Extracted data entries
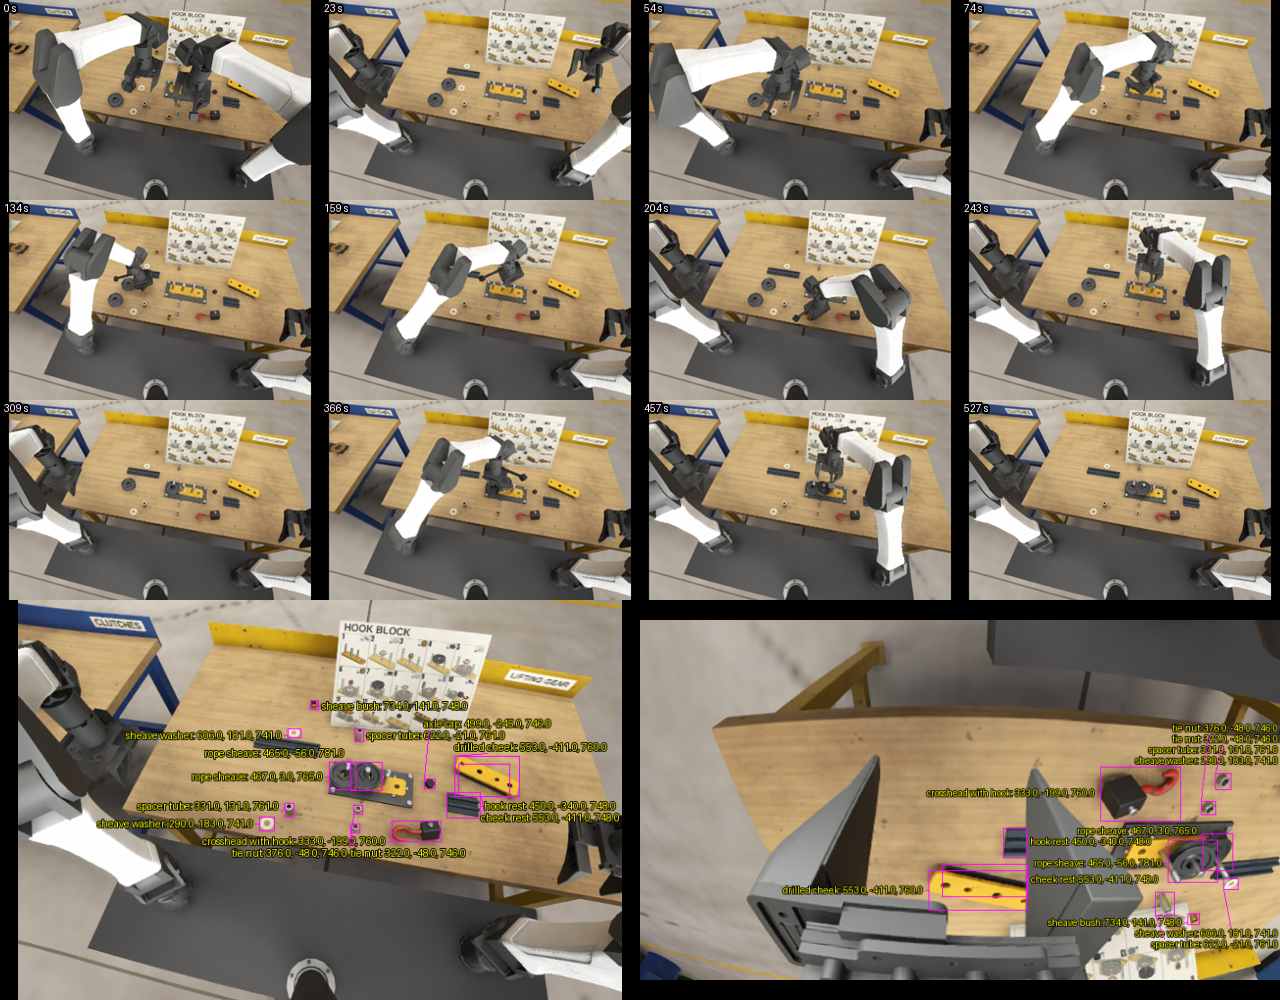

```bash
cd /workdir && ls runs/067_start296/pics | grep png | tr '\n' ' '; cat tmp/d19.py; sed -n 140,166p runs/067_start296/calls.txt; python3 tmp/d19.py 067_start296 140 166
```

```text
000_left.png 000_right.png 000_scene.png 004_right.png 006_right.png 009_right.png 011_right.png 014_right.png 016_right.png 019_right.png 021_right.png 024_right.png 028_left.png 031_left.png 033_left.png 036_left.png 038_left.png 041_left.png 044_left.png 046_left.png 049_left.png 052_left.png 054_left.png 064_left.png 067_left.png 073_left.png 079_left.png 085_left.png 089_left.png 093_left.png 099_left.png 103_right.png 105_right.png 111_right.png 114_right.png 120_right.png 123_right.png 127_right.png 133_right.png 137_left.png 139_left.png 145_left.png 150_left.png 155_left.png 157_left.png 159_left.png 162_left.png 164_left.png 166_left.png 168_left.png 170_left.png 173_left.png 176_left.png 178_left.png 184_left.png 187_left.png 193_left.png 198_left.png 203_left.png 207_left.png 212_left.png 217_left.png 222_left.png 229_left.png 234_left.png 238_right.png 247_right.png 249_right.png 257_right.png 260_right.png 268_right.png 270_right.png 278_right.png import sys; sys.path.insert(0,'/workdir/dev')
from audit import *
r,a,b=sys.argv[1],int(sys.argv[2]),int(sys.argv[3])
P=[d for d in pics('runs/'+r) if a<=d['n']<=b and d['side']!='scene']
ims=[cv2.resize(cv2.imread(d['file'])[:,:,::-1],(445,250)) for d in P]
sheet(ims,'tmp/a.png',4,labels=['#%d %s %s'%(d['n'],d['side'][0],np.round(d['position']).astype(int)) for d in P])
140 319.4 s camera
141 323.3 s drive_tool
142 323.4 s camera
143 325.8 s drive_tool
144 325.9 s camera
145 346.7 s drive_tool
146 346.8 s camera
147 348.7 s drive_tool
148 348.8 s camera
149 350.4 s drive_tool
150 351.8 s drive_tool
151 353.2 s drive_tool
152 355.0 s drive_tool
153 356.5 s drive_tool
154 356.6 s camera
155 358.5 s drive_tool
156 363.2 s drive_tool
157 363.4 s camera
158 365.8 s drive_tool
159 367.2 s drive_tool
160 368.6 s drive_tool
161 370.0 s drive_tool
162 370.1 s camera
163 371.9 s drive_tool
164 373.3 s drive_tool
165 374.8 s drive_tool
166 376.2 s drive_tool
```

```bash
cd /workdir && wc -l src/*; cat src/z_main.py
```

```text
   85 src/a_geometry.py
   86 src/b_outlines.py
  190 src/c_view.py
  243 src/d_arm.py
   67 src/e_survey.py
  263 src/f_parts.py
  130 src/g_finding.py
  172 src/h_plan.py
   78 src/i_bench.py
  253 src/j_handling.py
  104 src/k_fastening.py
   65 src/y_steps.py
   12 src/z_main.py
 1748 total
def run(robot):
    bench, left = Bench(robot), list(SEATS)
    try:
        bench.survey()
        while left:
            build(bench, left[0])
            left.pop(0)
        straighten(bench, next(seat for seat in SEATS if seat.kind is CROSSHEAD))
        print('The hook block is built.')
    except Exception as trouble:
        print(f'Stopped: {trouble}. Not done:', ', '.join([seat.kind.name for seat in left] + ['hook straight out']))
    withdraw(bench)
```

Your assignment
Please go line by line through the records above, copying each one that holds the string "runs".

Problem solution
cd /workdir && ls runs/067_start296/pics | grep png | tr '\n' ' '; cat tmp/d19.py; sed -n 140,166p runs/067_start296/calls.txt; python3 tmp/d19.py 067_start296 140 166
P=[d for d in pics('runs/'+r) if a<=d['n']<=b and d['side']!='scene']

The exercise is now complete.